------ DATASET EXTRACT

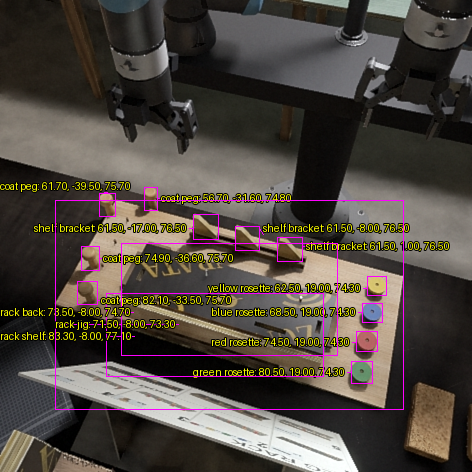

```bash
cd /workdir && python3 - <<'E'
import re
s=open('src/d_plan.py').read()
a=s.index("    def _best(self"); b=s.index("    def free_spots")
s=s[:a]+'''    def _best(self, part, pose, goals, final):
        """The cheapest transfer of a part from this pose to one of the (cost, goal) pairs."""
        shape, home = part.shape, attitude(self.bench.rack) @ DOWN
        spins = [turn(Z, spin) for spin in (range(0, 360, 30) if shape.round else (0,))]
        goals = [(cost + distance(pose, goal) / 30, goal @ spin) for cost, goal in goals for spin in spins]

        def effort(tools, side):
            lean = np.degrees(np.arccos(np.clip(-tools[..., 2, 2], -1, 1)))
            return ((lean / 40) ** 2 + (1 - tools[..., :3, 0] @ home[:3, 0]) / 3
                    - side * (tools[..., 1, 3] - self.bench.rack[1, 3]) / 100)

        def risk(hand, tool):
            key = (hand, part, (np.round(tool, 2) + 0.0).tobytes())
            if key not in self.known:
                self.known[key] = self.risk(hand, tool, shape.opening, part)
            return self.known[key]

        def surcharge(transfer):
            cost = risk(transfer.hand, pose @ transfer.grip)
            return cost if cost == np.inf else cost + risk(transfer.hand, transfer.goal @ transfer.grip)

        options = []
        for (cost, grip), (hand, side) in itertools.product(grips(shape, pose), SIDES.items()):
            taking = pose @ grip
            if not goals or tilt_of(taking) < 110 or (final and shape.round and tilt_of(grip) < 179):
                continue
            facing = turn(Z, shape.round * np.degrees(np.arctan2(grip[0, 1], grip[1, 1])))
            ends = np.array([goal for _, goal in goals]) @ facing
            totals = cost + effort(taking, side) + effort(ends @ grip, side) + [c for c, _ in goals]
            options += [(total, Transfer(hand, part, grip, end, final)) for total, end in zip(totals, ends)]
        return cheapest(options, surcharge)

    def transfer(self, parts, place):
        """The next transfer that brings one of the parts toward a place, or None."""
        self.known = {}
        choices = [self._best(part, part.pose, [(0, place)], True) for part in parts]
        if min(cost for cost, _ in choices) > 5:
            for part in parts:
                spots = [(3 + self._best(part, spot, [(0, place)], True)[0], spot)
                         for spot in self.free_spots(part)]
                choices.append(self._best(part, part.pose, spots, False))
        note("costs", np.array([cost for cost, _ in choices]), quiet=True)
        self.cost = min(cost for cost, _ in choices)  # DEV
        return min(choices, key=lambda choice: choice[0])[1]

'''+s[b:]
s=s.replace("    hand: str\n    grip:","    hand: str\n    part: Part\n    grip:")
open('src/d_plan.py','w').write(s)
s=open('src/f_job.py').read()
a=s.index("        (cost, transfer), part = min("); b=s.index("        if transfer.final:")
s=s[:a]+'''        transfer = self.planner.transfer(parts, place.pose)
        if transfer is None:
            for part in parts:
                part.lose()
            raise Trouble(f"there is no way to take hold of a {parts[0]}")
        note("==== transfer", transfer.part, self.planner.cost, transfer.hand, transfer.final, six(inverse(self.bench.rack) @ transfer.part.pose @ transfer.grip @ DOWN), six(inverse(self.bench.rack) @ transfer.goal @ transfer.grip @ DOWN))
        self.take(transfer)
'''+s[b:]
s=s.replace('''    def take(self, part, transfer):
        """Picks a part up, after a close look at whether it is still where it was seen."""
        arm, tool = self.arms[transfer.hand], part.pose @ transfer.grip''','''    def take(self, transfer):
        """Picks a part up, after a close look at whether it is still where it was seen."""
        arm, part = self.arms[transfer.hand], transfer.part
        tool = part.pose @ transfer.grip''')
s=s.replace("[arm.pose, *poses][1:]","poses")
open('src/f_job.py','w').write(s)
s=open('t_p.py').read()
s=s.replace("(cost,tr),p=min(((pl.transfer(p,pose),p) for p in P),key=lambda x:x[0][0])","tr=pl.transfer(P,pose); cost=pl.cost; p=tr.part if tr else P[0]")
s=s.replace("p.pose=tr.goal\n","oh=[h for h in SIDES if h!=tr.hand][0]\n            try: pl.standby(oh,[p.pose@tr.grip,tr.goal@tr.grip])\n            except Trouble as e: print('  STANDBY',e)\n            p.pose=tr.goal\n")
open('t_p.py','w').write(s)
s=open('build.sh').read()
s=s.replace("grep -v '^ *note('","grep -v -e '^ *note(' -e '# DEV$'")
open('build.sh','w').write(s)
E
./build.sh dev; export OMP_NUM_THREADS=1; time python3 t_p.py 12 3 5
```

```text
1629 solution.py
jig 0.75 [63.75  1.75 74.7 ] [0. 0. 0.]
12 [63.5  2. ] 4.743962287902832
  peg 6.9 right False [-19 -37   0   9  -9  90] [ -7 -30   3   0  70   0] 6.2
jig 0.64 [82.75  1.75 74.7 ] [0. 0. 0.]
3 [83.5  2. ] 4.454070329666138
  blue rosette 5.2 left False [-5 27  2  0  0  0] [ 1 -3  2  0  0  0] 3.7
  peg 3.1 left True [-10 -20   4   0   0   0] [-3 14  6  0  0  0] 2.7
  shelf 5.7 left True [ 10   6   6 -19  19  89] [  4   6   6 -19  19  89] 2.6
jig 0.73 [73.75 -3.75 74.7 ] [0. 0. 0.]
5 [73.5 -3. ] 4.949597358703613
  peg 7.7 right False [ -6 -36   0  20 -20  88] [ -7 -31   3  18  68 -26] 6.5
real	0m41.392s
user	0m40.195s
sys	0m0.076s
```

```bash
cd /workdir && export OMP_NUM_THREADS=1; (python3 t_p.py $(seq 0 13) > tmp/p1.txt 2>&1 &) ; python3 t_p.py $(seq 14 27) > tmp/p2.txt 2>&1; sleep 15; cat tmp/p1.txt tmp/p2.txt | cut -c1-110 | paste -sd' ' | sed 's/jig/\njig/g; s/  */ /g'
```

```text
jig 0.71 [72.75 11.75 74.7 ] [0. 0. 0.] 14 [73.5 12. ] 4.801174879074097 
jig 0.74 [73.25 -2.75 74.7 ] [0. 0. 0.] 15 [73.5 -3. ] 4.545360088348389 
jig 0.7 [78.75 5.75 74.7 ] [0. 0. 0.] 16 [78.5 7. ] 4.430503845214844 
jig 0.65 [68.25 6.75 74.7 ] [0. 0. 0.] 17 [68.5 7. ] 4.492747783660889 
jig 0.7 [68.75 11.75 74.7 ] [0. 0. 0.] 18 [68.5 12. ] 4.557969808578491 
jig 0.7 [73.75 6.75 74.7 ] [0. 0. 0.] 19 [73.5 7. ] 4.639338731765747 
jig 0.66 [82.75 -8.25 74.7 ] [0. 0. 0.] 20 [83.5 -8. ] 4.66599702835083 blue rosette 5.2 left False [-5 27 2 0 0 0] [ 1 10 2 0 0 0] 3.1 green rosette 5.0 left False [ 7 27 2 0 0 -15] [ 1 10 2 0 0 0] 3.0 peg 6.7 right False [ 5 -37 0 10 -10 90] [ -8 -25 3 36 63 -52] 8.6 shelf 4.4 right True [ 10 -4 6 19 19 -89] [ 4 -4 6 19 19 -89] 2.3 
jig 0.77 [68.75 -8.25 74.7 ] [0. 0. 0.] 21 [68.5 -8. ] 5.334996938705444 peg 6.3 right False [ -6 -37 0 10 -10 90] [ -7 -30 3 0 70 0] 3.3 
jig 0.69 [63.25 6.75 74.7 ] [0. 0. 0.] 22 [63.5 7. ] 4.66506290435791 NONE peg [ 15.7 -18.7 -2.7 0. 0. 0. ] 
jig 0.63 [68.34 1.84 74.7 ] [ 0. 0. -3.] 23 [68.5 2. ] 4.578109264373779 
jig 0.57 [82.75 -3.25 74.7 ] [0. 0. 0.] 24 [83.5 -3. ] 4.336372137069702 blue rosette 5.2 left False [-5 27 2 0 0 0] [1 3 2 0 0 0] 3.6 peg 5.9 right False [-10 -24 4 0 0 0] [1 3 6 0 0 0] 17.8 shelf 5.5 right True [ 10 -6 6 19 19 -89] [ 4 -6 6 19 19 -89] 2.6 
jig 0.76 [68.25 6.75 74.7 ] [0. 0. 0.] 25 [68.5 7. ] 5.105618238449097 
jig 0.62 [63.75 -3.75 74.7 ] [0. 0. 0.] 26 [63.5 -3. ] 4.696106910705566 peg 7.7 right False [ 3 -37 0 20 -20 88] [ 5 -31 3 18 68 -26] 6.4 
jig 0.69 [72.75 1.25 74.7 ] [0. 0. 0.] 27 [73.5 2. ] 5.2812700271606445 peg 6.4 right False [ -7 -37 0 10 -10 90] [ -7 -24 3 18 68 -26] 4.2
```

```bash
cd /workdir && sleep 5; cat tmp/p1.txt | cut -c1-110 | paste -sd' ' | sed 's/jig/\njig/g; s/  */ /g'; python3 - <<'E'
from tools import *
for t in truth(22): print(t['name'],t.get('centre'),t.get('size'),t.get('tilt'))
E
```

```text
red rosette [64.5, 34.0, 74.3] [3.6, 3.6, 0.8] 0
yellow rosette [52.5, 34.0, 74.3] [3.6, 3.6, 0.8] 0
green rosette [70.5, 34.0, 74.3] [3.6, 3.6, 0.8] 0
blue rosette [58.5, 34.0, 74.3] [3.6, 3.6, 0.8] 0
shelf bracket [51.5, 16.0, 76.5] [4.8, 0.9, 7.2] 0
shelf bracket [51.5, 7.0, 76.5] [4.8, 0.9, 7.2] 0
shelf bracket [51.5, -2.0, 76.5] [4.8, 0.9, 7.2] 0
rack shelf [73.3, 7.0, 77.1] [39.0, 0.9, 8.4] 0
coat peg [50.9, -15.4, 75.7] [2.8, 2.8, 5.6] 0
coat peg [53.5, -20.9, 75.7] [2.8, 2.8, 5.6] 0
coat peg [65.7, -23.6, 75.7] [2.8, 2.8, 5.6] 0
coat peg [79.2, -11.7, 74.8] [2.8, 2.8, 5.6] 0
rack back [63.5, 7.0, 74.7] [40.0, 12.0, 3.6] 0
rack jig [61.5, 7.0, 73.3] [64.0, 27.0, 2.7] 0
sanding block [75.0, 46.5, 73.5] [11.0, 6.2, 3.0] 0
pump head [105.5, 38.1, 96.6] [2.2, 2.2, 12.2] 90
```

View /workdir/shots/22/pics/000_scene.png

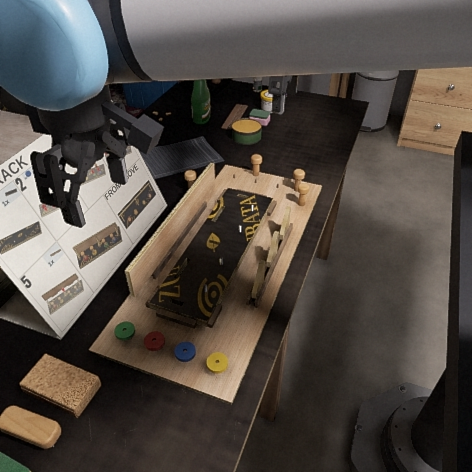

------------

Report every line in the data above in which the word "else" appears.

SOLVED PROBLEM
        spins = [turn(Z, spin) for spin in (range(0, 360, 30) if shape.round else (0,))]
            return cost if cost == np.inf else cost + risk(transfer.hand, transfer.goal @ transfer.grip)
s=s.replace("(cost,tr),p=min(((pl.transfer(p,pose),p) for p in P),key=lambda x:x[0][0])","tr=pl.transfer(P,pose); cost=pl.cost; p=tr.part if tr else P[0]")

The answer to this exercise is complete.